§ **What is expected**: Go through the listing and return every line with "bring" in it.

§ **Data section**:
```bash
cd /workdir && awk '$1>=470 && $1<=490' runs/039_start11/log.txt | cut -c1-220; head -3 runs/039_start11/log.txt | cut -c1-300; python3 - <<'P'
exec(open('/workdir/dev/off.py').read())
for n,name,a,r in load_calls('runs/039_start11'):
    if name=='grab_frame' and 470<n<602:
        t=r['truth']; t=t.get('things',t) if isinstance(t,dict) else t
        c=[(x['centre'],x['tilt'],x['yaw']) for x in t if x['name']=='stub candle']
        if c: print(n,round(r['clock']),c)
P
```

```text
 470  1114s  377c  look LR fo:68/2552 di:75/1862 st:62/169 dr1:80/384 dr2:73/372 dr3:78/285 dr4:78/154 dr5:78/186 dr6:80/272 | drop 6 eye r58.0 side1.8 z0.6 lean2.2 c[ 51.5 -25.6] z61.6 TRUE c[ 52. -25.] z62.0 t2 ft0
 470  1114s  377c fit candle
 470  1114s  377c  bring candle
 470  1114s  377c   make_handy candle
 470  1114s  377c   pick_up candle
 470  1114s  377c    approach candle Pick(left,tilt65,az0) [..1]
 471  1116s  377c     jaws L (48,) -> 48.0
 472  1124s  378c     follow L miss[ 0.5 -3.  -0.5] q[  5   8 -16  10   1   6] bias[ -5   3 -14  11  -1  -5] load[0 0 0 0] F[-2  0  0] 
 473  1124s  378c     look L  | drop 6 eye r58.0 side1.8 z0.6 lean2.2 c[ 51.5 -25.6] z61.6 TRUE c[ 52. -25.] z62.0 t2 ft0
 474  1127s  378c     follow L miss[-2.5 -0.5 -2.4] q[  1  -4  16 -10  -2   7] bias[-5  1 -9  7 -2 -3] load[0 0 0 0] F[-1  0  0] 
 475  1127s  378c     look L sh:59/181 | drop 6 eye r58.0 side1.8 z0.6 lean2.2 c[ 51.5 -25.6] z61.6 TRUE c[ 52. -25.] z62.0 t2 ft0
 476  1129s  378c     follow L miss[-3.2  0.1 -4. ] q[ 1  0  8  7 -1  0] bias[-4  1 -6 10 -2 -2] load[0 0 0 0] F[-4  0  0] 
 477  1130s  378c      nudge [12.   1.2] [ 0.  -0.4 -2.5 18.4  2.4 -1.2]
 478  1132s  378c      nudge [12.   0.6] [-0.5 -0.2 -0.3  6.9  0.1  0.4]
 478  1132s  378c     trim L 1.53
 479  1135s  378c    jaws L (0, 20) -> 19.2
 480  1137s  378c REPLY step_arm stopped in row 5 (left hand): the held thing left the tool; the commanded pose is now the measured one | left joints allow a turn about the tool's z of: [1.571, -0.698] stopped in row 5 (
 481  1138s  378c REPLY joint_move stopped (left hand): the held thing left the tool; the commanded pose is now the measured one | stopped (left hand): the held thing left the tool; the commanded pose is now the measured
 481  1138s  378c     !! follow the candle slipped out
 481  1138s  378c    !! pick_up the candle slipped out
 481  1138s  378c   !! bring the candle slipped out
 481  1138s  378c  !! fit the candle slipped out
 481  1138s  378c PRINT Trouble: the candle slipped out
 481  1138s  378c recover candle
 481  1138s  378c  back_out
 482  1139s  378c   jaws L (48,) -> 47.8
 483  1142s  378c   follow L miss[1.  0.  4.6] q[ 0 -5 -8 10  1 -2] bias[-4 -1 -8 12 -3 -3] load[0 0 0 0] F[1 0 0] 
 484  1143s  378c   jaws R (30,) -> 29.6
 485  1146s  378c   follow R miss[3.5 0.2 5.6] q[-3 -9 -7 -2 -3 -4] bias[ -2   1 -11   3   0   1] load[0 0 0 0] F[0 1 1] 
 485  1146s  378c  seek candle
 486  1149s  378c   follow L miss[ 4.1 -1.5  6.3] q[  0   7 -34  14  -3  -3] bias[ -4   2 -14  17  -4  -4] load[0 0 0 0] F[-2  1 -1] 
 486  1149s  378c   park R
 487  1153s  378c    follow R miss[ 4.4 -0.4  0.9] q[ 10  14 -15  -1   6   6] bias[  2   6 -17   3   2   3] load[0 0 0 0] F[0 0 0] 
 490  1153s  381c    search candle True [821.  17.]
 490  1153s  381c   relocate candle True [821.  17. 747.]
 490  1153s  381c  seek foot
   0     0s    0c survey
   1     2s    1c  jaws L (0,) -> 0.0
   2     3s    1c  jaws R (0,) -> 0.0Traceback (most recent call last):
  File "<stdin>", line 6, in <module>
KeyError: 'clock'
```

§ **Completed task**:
 470  1114s  377c  bring candle
 481  1138s  378c   !! bring the candle slipped out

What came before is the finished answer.